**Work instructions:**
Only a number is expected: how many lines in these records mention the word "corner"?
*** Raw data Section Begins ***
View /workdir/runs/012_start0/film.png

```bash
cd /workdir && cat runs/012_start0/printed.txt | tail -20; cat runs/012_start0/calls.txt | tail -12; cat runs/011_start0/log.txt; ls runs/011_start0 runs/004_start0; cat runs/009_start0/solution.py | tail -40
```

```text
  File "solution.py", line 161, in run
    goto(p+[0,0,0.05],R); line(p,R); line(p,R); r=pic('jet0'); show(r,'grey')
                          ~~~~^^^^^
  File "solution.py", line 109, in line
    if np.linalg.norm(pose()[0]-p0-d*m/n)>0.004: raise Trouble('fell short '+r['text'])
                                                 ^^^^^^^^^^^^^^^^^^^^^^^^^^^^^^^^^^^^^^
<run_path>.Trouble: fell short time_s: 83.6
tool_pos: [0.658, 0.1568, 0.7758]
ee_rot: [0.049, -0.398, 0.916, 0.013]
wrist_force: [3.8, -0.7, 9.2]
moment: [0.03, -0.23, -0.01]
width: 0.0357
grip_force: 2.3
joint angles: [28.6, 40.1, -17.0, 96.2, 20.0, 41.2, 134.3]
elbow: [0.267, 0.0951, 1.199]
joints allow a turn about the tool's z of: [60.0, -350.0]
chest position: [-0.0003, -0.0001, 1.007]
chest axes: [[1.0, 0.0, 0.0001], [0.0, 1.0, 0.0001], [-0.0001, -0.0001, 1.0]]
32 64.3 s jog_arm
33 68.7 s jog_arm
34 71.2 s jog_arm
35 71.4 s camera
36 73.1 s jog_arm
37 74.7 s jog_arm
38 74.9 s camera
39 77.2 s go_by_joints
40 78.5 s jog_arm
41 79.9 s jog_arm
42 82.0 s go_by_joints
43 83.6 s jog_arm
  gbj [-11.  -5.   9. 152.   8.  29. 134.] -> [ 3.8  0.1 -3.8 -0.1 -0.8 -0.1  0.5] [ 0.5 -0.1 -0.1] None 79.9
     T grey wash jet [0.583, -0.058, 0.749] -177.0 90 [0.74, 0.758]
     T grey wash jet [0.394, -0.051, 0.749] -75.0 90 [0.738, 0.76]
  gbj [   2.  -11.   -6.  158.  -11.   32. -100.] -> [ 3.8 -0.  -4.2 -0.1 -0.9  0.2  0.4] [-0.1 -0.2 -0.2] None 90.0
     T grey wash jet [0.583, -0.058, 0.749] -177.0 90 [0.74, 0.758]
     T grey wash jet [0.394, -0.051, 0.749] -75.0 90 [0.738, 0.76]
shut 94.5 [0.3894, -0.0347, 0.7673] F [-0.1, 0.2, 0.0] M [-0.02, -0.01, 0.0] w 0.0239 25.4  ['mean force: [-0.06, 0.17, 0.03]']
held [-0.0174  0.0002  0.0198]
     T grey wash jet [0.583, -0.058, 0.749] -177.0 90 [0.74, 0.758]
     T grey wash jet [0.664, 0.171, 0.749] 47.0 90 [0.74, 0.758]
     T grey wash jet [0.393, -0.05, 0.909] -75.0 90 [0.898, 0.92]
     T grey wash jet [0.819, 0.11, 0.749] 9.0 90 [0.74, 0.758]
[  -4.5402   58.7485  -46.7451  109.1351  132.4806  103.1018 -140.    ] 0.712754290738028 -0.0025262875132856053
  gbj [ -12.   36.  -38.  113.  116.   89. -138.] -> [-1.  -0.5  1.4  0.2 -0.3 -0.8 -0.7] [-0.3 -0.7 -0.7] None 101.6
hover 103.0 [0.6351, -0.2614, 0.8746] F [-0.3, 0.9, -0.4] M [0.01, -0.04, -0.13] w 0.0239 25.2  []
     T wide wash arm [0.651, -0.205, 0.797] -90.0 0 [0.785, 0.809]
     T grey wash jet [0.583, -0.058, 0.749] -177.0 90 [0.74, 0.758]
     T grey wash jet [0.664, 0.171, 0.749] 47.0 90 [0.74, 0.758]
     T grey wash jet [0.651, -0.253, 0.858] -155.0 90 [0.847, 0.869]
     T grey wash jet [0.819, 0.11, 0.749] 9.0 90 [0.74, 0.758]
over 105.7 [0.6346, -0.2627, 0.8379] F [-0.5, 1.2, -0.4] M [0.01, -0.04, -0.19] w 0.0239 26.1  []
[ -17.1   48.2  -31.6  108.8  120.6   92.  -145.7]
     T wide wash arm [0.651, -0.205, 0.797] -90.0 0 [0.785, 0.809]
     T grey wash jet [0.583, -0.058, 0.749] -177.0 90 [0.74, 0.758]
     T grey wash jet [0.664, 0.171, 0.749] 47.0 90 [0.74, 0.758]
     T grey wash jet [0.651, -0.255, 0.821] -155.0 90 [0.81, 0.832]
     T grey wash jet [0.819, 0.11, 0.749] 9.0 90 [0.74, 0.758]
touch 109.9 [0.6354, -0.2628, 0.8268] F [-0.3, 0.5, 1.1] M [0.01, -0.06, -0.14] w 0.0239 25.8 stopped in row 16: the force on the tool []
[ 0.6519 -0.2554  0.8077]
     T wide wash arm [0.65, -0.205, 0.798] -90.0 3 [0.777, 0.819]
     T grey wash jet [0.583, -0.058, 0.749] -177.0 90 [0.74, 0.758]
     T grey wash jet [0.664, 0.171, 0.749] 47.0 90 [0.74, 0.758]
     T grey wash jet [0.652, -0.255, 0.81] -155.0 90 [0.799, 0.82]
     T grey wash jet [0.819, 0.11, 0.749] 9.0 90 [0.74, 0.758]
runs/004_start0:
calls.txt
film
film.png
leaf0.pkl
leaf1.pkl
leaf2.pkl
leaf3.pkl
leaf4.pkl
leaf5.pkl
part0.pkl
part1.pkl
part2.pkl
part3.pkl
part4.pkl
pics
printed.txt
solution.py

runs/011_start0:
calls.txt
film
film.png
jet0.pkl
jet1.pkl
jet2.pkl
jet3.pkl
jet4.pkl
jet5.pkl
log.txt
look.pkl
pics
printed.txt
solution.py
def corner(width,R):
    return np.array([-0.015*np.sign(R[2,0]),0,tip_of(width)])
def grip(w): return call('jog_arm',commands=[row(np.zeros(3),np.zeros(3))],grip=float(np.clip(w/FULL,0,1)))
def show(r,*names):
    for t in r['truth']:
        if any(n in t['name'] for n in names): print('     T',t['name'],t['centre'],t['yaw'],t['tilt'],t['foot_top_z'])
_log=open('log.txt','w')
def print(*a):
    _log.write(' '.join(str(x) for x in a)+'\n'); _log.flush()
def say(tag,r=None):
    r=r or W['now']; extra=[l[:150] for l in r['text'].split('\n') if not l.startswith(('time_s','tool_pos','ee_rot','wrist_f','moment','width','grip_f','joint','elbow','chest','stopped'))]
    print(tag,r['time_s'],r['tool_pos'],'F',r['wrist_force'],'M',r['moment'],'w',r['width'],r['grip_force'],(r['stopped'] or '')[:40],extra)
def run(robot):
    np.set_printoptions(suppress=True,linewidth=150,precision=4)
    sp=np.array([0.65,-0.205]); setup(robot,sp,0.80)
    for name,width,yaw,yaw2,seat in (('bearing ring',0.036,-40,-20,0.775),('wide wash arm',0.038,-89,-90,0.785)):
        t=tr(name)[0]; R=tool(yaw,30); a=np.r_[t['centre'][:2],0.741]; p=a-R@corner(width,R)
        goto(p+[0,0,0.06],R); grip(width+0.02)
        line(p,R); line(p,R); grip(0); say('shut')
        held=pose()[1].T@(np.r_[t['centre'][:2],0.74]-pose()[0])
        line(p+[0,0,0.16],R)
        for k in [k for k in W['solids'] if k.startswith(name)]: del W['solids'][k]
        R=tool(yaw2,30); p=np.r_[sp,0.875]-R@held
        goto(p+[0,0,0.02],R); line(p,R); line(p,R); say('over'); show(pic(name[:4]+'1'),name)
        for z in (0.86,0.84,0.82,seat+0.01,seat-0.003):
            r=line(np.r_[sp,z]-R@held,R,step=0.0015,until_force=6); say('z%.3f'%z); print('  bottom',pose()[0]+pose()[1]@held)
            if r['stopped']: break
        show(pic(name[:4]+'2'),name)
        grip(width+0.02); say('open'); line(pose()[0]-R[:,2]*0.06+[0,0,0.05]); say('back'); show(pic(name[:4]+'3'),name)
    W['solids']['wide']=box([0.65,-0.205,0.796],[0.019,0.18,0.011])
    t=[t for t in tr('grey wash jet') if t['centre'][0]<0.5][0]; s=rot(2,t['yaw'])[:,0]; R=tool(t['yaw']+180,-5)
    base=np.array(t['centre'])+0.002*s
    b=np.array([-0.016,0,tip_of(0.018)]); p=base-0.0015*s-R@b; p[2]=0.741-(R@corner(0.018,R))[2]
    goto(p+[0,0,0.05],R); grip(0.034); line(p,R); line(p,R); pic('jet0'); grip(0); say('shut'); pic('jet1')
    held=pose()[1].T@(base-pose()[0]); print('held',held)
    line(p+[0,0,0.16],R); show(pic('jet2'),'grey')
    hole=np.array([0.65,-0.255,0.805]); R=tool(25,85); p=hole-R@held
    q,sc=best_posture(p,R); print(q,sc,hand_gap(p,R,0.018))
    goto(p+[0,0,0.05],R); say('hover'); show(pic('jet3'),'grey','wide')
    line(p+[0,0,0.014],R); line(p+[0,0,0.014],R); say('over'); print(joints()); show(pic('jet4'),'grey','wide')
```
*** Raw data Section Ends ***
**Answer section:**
3